Trying to recover from the fog of anesthesia, I recall there was a video the physical therapist showed me after waking up from the second surgery. What really helped my memory was that my Mom sent that video to me to review. It is still on my desktop, this nine second video. What is the significance of it?

The video was taken in the OR and center stage is my right foot. While playing it you can see the foot moving from pointed to flexed and all of it is possible with the use of the implanted cuff electrode and electrical stimulation. That was pretty awesome to see, but the real excitement around that video is the fact that regardless of what we tried before the surgery we could not get a response while using surface stimulation. In the video, the movement of my foot was all possible due to the implanted nerve cuff technology.

For the past three years, I lost sensation in the right foot and have been struggling with swelling to a point that I could only wear specific sandals and other soft shoes. It was not just the loss of sensation and the added swelling, it was the fact that I slowly lost the ability for my ankle to flex using surface stimulation. Fast forward to today, during surgery the team was able to decompress the nerve below the knee in the front of my right leg. The decompression is a release of excess connective tissue that had formed around it — like carpal tunnel syndrome in my calf. The swelling has gone away. Slowly the sensation is returning too. At first, I felt tingling in my foot and now it has evolved to feeling sensations such as heat and sharper pain.

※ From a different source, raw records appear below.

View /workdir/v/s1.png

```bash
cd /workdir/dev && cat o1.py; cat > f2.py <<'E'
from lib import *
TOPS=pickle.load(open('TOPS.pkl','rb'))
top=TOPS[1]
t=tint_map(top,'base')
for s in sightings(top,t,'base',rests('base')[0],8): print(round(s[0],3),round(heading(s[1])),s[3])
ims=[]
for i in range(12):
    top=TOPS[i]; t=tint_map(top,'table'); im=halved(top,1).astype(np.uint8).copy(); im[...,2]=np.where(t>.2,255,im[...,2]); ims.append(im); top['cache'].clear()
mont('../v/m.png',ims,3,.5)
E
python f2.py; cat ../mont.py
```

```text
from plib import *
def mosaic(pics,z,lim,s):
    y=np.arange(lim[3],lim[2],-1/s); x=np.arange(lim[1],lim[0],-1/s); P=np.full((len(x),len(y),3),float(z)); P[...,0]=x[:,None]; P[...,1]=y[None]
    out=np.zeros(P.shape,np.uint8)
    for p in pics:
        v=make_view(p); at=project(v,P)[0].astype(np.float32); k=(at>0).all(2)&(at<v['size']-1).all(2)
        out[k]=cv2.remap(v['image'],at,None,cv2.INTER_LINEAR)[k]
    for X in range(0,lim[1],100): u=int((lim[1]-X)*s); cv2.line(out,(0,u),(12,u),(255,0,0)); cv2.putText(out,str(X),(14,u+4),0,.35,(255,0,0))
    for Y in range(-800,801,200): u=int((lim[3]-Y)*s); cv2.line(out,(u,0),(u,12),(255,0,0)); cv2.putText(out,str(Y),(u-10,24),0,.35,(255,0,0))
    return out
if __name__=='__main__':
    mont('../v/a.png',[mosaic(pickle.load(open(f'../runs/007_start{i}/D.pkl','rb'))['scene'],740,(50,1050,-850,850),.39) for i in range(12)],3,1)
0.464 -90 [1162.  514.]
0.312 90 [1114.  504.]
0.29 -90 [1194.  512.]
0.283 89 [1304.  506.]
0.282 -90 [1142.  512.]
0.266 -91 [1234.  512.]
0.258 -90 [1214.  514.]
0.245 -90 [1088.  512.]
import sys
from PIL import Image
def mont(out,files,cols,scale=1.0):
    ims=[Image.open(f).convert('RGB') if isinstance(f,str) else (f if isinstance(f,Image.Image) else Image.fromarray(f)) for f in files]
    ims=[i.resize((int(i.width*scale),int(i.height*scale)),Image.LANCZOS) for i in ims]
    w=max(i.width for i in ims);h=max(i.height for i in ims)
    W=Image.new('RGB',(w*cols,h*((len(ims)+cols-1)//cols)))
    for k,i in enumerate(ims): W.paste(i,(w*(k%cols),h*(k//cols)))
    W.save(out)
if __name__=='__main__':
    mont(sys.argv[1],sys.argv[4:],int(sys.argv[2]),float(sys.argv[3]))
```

The day after the second surgery and still in Cleveland, I was summoned to the Motion Study Lab at the Louis Stokes VA Medical Center. We were going to do one more test of the system before I headed home. They tested the system in the OR but this was one more check to make sure everything worked before the next few long weeks of limited activity that I’d have to endure while the incisions healed and the body encapsulates the new hardware.

After being teased by the stimulated movement we saw the day before in the OR, we were eager to see if the responses were the same — and if surface stimulation was any more effective now that the nerve was decompressed. Other members of the research team gather around. These are the people who will be conducting the later laboratory experiments using these new electrodes. The only member missing was the PI (principal investigator). The PT pulls out her tools including a wand with a small surface electrode on the end. The grounding pad is placed on my right knee and she starts to apply stimulation to the muscles to see if they will respond. With every application of the stimulating wand, my foot was pointing down. Not quite what we wanted, nor what the video showed from the OR. At the time, the surgical incision was at the ideal spot to apply surface stimulation to get the foot to flex up. Everywhere around that point, we either had no response or a pointing of the foot. The nerve decompression was able to help my swelling and sensation but it had no effect on the response from surface stimulation.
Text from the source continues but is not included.